Perpetual machine from a PN-junction diode

Question

Consider a PN junction diode

Now, this system will naturally form a depletion region due to diffusion and will convert into this-

Now, I wish to connect the ends of this diode with a conducting wire and resistance like this-

Thus, I expect the electric field in this space to be aligned as follows (Indicated din green)-

This will make the charges in the wire accumulate in the following way-

And finally, this system will end up neutralizing all the charges so that no electric field remains inside and outside the diode; creating equilibrium state for the free charges. So, we are going to be back on a simple p-n junction diode with no depletion region and no electric fields.

However, this will again create a difference in electron concentration between n and p sides; these high-speed free electron will naturally flow from n-side to p-side creating an electric field which would later be balanced by the conducting wire.

I thus expect this cycle to go on and on leading to continuous charge flow through the resistance. Overall, the diode will be taking up heat from the surroundings, while the resistance would be releasing heat there.
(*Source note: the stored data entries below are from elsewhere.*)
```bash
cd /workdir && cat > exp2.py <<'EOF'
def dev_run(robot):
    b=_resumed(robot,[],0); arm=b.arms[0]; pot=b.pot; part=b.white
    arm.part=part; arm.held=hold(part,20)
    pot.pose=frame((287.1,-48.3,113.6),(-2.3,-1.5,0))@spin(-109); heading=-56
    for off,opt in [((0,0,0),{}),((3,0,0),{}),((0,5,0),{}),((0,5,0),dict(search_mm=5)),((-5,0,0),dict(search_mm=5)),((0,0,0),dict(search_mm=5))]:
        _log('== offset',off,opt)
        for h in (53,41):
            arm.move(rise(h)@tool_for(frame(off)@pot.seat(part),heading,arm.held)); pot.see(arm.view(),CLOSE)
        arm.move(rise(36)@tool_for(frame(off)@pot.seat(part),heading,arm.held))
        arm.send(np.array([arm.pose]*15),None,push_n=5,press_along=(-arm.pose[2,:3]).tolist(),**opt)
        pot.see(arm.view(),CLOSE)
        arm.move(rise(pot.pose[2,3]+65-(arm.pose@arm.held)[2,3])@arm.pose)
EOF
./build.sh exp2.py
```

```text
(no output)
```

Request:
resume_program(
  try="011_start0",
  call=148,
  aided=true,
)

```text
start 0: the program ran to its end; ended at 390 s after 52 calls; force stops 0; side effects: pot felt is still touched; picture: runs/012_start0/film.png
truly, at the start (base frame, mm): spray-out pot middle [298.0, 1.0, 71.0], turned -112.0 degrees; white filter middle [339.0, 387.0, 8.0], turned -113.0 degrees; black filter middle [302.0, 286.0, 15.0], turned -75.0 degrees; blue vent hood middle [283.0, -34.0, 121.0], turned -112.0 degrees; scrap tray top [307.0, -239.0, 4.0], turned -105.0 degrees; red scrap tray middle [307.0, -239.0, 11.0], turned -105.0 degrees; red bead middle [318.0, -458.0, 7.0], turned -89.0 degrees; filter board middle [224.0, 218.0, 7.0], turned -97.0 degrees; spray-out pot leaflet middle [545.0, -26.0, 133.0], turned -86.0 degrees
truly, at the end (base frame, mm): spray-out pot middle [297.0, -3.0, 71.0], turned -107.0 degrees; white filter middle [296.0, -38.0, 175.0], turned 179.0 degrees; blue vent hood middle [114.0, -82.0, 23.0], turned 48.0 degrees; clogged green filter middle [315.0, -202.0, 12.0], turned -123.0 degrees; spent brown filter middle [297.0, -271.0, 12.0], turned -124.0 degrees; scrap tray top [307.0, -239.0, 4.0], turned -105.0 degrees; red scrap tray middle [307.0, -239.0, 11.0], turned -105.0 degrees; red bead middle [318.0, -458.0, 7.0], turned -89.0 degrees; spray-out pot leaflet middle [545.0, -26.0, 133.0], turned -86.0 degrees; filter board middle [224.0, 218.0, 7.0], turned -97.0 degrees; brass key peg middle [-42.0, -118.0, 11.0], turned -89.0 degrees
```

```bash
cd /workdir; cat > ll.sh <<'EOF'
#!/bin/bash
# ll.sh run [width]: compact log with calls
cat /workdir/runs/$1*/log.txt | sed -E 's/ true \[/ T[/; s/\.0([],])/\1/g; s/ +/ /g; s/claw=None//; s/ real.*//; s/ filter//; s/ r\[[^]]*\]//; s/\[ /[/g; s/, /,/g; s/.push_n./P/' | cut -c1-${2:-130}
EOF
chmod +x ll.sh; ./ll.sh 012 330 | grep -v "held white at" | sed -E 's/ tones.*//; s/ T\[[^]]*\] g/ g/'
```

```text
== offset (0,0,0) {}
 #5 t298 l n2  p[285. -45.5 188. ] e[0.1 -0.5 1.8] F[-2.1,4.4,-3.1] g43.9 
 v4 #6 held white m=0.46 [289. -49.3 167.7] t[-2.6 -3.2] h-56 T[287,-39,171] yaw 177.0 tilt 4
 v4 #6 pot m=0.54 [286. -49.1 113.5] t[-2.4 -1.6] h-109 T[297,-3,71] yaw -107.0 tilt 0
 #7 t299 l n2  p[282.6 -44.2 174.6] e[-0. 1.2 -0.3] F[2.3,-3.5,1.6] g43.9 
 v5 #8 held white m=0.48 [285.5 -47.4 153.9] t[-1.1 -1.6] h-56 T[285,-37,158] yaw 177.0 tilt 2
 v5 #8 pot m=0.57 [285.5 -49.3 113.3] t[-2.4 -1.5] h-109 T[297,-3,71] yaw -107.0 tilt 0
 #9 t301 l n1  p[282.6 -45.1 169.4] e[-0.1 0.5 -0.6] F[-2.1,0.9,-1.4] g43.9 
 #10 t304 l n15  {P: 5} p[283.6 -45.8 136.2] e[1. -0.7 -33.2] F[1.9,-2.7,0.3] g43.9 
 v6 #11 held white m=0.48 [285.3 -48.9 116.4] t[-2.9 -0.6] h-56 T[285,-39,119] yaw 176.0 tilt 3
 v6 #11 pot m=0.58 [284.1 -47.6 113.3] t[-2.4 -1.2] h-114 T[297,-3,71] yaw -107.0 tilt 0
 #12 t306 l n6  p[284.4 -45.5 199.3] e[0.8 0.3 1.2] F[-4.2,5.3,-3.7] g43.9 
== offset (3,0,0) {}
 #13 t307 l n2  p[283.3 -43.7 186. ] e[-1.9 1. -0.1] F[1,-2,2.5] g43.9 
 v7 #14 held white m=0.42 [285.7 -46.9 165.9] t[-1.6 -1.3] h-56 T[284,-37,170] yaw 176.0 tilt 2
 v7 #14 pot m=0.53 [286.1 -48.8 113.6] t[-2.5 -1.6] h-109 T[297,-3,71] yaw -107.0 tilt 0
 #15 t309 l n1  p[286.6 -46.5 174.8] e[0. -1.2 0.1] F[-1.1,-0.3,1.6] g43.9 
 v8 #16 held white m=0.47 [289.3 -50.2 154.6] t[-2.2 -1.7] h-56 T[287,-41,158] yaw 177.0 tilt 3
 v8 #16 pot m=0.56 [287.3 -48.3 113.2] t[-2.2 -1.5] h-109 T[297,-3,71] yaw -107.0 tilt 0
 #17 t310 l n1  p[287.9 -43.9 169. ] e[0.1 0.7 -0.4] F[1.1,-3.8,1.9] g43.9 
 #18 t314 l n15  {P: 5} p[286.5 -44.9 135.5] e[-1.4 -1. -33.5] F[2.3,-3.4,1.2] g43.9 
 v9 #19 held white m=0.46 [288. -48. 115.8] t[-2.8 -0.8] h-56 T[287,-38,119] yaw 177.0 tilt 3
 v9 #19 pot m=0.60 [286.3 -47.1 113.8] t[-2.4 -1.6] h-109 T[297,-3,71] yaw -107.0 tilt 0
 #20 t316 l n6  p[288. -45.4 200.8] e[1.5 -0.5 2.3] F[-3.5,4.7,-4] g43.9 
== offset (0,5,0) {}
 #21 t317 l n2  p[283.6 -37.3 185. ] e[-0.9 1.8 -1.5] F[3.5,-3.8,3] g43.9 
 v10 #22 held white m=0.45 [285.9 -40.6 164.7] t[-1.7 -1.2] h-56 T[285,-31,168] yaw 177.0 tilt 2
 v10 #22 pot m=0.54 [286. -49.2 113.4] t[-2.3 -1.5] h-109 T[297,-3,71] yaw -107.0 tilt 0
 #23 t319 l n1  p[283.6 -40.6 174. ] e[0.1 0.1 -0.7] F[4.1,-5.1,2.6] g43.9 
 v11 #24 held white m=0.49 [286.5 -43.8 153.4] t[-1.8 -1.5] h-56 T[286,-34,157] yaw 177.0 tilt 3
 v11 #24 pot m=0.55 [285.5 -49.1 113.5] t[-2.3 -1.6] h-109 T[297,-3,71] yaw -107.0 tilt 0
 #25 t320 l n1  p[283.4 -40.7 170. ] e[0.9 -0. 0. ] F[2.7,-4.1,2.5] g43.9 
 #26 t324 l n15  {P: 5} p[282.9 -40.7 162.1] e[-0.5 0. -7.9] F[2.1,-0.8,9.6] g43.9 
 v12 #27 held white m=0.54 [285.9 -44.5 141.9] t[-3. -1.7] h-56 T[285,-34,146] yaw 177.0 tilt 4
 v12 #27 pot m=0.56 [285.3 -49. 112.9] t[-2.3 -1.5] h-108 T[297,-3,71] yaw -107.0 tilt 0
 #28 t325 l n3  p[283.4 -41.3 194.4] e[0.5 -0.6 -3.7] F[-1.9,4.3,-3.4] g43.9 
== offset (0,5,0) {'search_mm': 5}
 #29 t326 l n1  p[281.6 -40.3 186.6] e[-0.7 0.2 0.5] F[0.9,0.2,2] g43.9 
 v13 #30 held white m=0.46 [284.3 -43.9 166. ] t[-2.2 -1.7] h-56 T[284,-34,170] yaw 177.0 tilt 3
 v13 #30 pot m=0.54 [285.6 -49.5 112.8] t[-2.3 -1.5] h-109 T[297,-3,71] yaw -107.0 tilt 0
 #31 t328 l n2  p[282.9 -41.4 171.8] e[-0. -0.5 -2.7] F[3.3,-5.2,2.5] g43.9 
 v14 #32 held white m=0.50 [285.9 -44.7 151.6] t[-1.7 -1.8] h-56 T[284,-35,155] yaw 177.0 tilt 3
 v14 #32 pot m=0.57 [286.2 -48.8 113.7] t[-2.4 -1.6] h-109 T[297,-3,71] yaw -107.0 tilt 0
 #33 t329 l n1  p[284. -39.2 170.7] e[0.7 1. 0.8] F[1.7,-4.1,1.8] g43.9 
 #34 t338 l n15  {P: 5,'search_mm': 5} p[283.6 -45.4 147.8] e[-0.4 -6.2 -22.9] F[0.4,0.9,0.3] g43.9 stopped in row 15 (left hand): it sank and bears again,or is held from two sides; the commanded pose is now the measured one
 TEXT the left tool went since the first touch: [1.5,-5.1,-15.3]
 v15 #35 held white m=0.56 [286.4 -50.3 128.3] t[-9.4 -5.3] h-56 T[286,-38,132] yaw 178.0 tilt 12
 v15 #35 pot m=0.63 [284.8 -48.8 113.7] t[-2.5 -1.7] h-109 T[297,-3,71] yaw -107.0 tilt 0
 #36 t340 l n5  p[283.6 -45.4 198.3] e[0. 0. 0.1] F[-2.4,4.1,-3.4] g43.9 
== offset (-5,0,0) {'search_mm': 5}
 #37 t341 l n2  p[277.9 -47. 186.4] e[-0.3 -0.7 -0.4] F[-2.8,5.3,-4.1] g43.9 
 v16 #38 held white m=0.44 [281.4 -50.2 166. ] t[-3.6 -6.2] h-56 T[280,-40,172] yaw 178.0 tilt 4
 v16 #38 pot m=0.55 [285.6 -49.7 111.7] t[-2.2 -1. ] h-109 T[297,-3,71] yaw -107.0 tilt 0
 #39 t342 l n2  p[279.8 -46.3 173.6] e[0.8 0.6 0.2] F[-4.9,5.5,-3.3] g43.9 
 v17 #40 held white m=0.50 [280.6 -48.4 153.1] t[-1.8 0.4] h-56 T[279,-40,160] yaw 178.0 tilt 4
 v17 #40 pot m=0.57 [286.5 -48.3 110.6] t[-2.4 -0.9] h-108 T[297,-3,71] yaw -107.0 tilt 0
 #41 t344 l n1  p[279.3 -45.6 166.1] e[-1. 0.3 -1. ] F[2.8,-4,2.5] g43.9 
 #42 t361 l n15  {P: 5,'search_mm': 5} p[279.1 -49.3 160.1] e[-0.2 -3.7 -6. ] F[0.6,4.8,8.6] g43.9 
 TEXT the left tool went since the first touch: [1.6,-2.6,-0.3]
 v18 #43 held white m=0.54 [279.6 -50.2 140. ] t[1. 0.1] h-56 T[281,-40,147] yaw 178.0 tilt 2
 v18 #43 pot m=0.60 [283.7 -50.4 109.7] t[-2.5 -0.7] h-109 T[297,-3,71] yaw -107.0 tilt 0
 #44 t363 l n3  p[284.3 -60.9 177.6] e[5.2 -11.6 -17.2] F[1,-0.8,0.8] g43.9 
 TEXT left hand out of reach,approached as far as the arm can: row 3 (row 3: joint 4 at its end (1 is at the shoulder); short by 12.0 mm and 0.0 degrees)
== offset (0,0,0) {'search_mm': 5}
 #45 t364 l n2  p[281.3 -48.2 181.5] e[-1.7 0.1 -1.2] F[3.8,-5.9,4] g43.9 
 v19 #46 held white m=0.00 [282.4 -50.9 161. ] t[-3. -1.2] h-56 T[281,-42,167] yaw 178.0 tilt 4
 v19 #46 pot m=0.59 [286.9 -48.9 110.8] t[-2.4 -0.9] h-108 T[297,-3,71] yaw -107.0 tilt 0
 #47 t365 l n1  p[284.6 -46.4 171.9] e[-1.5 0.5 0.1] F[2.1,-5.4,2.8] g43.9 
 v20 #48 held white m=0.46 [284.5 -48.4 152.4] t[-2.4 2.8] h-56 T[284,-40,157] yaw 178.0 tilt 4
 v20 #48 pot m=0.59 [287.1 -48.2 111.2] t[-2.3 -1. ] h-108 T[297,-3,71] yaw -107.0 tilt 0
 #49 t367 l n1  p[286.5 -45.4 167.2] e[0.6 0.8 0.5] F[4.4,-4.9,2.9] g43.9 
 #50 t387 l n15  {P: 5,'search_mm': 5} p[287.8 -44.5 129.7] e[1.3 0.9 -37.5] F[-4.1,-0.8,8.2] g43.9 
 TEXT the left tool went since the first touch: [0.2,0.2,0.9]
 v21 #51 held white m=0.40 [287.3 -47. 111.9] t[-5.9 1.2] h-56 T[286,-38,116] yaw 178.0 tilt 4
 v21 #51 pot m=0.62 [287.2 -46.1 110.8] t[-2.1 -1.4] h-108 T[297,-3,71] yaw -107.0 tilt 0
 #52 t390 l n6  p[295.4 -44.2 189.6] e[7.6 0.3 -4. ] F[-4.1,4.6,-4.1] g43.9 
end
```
Obviously I expect this analysis to be wrong, but I am not able to figure out where did I made any mistake?

Answer 1

The p side of a p-n junction is not at a higher potential with respect to the n side.

p only indicates the presence of free to move positive charges. It is still neutral(due to the presence of fixed negative charges) and charges won't suddenly start flowing when it is connected to the n side.

Edit:

The potential difference does not act like a standalone battery. Think of it this way. The $V_{diff}=0.7 V$ for a Si diode. Now when we apply a potential of 0.6V, No Current flows through the diode. So the $V_{diff}$ is actually a variable quantity which is equal to the applied voltage for upto a fixed value and then remains a constant.